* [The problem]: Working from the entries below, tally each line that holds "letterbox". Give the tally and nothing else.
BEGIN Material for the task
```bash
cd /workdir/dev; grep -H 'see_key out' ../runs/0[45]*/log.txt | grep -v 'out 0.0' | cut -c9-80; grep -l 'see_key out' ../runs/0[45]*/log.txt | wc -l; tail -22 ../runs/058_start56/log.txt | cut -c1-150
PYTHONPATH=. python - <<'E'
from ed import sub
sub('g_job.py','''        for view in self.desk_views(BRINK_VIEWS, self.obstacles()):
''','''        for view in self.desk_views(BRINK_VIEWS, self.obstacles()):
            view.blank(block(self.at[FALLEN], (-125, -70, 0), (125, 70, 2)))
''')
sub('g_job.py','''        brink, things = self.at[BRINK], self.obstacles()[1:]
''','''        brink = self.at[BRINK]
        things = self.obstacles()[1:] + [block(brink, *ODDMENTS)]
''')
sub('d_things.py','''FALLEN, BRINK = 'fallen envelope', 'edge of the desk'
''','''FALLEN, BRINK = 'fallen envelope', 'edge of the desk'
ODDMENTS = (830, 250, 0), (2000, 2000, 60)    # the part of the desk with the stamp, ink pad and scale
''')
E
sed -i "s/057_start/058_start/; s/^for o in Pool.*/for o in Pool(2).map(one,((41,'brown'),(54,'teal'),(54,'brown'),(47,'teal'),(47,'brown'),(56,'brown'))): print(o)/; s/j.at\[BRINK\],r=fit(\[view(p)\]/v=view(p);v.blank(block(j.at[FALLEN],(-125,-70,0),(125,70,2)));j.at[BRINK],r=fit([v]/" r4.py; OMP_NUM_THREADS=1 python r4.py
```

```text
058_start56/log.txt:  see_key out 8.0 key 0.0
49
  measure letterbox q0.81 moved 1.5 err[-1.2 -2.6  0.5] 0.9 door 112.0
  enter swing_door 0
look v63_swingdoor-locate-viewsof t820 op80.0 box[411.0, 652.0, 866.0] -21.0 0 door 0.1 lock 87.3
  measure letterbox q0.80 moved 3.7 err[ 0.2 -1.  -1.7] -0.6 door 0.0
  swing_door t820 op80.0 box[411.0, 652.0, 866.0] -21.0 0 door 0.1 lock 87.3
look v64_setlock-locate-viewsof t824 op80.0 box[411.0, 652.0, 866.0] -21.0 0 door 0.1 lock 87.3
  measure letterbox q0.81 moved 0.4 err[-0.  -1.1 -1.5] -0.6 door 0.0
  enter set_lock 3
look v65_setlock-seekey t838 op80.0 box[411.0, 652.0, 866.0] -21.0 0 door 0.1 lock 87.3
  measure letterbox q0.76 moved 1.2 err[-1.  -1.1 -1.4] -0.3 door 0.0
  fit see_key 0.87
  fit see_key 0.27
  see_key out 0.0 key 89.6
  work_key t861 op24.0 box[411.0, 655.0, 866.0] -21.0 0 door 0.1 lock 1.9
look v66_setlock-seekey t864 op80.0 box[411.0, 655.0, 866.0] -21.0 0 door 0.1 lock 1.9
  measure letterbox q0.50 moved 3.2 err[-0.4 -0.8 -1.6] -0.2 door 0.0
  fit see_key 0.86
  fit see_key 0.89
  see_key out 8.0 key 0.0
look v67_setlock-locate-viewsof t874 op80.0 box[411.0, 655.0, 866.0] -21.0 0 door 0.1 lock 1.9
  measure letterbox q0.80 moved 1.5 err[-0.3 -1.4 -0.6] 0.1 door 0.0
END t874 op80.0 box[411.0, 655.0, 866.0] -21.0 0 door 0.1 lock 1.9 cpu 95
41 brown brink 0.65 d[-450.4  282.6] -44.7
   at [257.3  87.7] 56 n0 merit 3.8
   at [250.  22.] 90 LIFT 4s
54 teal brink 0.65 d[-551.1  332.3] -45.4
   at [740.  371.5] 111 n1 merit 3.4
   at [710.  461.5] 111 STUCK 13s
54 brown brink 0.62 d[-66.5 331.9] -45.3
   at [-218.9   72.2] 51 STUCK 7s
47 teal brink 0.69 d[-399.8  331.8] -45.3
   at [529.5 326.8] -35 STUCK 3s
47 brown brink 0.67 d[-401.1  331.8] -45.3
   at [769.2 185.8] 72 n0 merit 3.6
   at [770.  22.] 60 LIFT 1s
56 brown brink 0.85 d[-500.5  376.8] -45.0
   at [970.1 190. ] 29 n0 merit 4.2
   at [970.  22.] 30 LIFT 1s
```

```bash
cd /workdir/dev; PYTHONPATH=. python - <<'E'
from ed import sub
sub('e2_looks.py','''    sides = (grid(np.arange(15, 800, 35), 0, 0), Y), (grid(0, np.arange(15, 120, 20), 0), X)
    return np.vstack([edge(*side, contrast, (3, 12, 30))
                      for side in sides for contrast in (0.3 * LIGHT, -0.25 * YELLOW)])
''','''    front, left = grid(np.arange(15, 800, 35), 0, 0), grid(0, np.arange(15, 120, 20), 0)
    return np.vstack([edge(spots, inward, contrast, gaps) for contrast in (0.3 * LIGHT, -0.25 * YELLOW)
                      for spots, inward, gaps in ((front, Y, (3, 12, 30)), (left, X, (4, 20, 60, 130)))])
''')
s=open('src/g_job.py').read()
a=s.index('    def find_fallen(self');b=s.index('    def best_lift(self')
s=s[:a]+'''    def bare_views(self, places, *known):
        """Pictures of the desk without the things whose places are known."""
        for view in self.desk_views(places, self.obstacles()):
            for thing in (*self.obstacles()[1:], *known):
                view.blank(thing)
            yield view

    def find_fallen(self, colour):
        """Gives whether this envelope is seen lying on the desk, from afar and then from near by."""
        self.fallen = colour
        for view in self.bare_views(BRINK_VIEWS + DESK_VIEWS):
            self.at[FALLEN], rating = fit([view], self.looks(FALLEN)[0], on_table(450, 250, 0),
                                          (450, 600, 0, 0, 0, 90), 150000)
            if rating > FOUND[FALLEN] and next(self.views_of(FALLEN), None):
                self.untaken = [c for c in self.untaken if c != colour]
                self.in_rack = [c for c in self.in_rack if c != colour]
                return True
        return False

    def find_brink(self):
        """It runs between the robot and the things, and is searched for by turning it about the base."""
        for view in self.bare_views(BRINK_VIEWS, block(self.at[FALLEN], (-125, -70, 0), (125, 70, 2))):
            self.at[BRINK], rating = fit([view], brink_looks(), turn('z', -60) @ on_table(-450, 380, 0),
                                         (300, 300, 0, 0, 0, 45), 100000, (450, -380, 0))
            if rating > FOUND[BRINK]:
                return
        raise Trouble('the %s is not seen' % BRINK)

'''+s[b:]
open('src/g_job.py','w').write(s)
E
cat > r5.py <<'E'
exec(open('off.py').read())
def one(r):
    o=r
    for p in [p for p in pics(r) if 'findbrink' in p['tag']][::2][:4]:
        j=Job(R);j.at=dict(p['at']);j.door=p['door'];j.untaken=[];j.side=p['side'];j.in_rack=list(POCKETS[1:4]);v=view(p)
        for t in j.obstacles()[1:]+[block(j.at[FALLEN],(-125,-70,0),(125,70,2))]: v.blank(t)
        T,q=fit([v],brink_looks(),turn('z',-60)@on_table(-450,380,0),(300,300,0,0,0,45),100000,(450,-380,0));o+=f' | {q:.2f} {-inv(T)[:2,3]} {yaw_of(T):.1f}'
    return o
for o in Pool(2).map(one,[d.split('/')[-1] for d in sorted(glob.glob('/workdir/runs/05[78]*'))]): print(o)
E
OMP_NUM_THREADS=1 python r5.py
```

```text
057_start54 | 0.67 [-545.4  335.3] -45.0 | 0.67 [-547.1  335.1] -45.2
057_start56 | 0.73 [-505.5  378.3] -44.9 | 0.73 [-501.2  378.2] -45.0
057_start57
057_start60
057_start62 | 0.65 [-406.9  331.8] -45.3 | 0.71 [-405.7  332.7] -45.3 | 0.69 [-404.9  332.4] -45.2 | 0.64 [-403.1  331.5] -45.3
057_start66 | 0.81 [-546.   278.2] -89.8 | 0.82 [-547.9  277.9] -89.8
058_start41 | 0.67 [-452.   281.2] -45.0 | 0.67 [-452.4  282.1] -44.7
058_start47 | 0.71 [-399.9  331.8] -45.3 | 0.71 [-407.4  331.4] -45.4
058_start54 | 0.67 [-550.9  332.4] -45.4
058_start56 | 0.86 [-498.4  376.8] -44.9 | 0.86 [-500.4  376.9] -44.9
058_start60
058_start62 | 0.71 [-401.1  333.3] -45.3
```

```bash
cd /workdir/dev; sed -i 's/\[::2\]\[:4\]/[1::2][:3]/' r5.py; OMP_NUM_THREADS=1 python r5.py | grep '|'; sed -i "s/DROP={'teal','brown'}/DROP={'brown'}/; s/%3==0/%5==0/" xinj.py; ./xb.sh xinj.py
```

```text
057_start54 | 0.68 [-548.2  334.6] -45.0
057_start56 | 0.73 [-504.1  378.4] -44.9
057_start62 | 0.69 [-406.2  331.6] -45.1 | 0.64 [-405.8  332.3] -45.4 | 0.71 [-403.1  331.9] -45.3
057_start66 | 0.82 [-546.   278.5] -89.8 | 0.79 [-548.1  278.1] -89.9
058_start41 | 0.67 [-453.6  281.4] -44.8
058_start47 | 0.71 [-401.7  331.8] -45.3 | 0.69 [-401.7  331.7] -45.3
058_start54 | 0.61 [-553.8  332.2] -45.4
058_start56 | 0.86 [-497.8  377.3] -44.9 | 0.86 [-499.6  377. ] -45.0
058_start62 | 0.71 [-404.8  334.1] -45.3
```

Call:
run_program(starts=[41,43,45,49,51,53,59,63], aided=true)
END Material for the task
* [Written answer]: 6